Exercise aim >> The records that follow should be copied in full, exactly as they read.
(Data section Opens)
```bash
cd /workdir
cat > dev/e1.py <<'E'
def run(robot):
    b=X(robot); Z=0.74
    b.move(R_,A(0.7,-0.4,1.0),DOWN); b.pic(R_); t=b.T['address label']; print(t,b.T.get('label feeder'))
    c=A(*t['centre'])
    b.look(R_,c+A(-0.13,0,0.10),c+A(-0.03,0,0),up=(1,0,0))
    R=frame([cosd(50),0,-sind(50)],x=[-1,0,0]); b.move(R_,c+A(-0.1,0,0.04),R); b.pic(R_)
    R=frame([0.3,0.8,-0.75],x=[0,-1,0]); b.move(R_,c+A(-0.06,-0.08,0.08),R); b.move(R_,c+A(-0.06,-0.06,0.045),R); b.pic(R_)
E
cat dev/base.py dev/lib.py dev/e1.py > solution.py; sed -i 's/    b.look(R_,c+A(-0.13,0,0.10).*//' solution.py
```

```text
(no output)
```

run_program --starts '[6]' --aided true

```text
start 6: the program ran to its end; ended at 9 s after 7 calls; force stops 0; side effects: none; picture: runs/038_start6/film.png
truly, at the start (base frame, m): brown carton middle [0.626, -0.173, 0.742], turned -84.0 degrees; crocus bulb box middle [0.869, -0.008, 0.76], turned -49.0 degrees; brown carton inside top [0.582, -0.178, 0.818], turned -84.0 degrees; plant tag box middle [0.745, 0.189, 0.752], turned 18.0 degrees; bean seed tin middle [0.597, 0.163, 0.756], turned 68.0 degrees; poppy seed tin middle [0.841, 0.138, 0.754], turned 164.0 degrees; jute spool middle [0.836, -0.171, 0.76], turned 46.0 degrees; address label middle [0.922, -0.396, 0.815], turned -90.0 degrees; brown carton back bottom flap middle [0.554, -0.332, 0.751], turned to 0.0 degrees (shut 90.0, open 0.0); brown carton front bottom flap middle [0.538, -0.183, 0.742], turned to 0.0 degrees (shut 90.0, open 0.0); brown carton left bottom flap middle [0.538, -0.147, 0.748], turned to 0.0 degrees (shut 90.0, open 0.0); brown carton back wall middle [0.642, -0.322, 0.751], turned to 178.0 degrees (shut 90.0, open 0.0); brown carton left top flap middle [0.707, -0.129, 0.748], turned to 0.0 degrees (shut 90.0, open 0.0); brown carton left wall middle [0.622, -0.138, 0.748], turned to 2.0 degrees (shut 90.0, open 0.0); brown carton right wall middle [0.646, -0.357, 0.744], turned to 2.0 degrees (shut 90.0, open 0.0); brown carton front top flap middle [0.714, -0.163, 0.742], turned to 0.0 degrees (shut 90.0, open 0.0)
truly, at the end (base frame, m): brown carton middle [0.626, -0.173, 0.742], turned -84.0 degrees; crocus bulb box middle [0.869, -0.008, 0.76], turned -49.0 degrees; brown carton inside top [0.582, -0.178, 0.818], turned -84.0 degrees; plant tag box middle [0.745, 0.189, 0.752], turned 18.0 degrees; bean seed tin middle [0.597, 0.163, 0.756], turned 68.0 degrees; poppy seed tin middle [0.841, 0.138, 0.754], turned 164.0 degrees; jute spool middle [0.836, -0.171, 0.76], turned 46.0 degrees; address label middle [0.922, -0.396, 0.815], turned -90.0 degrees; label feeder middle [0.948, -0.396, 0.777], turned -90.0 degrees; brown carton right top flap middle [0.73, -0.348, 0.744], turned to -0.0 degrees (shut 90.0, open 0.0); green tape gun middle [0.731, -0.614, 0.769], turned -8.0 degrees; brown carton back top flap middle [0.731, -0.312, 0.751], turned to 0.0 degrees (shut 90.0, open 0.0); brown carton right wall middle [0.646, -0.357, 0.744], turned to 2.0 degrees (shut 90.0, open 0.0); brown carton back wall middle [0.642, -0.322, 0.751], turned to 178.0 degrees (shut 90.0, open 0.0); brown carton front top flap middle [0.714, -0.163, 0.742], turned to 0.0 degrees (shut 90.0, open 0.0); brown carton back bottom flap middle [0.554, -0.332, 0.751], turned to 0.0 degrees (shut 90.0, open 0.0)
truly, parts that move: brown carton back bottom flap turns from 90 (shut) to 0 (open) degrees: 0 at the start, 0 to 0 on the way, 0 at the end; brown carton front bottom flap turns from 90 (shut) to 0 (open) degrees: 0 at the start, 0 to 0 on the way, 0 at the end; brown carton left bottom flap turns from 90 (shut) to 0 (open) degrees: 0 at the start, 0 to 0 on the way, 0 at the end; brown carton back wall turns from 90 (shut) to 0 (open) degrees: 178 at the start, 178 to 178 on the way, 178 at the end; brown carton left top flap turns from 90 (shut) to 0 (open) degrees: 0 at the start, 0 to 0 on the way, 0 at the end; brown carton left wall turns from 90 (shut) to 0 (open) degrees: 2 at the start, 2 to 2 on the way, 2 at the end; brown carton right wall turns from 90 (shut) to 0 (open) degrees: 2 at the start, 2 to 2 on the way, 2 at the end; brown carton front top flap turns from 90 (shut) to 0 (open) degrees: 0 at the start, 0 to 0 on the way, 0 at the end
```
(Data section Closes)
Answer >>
```bash
cd /workdir
cat > dev/e1.py <<'E'
def run(robot):
    b=X(robot); Z=0.74
    b.move(R_,A(0.7,-0.4,1.0),DOWN); b.pic(R_); t=b.T['address label']; print(t,b.T.get('label feeder'))
    c=A(*t['centre'])
    b.look(R_,c+A(-0.13,0,0.10),c+A(-0.03,0,0),up=(1,0,0))
    R=frame([cosd(50),0,-sind(50)],x=[-1,0,0]); b.move(R_,c+A(-0.1,0,0.04),R); b.pic(R_)
    R=frame([0.3,0.8,-0.75],x=[0,-1,0]); b.move(R_,c+A(-0.06,-0.08,0.08),R); b.move(R_,c+A(-0.06,-0.06,0.045),R); b.pic(R_)
E
cat dev/base.py dev/lib.py dev/e1.py > solution.py; sed -i 's/    b.look(R_,c+A(-0.13,0,0.10).*//' solution.py
```

```text
(no output)
```

run_program --starts '[6]' --aided true

```text
start 6: the program ran to its end; ended at 9 s after 7 calls; force stops 0; side effects: none; picture: runs/038_start6/film.png
truly, at the start (base frame, m): brown carton middle [0.626, -0.173, 0.742], turned -84.0 degrees; crocus bulb box middle [0.869, -0.008, 0.76], turned -49.0 degrees; brown carton inside top [0.582, -0.178, 0.818], turned -84.0 degrees; plant tag box middle [0.745, 0.189, 0.752], turned 18.0 degrees; bean seed tin middle [0.597, 0.163, 0.756], turned 68.0 degrees; poppy seed tin middle [0.841, 0.138, 0.754], turned 164.0 degrees; jute spool middle [0.836, -0.171, 0.76], turned 46.0 degrees; address label middle [0.922, -0.396, 0.815], turned -90.0 degrees; brown carton back bottom flap middle [0.554, -0.332, 0.751], turned to 0.0 degrees (shut 90.0, open 0.0); brown carton front bottom flap middle [0.538, -0.183, 0.742], turned to 0.0 degrees (shut 90.0, open 0.0); brown carton left bottom flap middle [0.538, -0.147, 0.748], turned to 0.0 degrees (shut 90.0, open 0.0); brown carton back wall middle [0.642, -0.322, 0.751], turned to 178.0 degrees (shut 90.0, open 0.0); brown carton left top flap middle [0.707, -0.129, 0.748], turned to 0.0 degrees (shut 90.0, open 0.0); brown carton left wall middle [0.622, -0.138, 0.748], turned to 2.0 degrees (shut 90.0, open 0.0); brown carton right wall middle [0.646, -0.357, 0.744], turned to 2.0 degrees (shut 90.0, open 0.0); brown carton front top flap middle [0.714, -0.163, 0.742], turned to 0.0 degrees (shut 90.0, open 0.0)
truly, at the end (base frame, m): brown carton middle [0.626, -0.173, 0.742], turned -84.0 degrees; crocus bulb box middle [0.869, -0.008, 0.76], turned -49.0 degrees; brown carton inside top [0.582, -0.178, 0.818], turned -84.0 degrees; plant tag box middle [0.745, 0.189, 0.752], turned 18.0 degrees; bean seed tin middle [0.597, 0.163, 0.756], turned 68.0 degrees; poppy seed tin middle [0.841, 0.138, 0.754], turned 164.0 degrees; jute spool middle [0.836, -0.171, 0.76], turned 46.0 degrees; address label middle [0.922, -0.396, 0.815], turned -90.0 degrees; label feeder middle [0.948, -0.396, 0.777], turned -90.0 degrees; brown carton right top flap middle [0.73, -0.348, 0.744], turned to -0.0 degrees (shut 90.0, open 0.0); green tape gun middle [0.731, -0.614, 0.769], turned -8.0 degrees; brown carton back top flap middle [0.731, -0.312, 0.751], turned to 0.0 degrees (shut 90.0, open 0.0); brown carton right wall middle [0.646, -0.357, 0.744], turned to 2.0 degrees (shut 90.0, open 0.0); brown carton back wall middle [0.642, -0.322, 0.751], turned to 178.0 degrees (shut 90.0, open 0.0); brown carton front top flap middle [0.714, -0.163, 0.742], turned to 0.0 degrees (shut 90.0, open 0.0); brown carton back bottom flap middle [0.554, -0.332, 0.751], turned to 0.0 degrees (shut 90.0, open 0.0)
truly, parts that move: brown carton back bottom flap turns from 90 (shut) to 0 (open) degrees: 0 at the start, 0 to 0 on the way, 0 at the end; brown carton front bottom flap turns from 90 (shut) to 0 (open) degrees: 0 at the start, 0 to 0 on the way, 0 at the end; brown carton left bottom flap turns from 90 (shut) to 0 (open) degrees: 0 at the start, 0 to 0 on the way, 0 at the end; brown carton back wall turns from 90 (shut) to 0 (open) degrees: 178 at the start, 178 to 178 on the way, 178 at the end; brown carton left top flap turns from 90 (shut) to 0 (open) degrees: 0 at the start, 0 to 0 on the way, 0 at the end; brown carton left wall turns from 90 (shut) to 0 (open) degrees: 2 at the start, 2 to 2 on the way, 2 at the end; brown carton right wall turns from 90 (shut) to 0 (open) degrees: 2 at the start, 2 to 2 on the way, 2 at the end; brown carton front top flap turns from 90 (shut) to 0 (open) degrees: 0 at the start, 0 to 0 on the way, 0 at the end
```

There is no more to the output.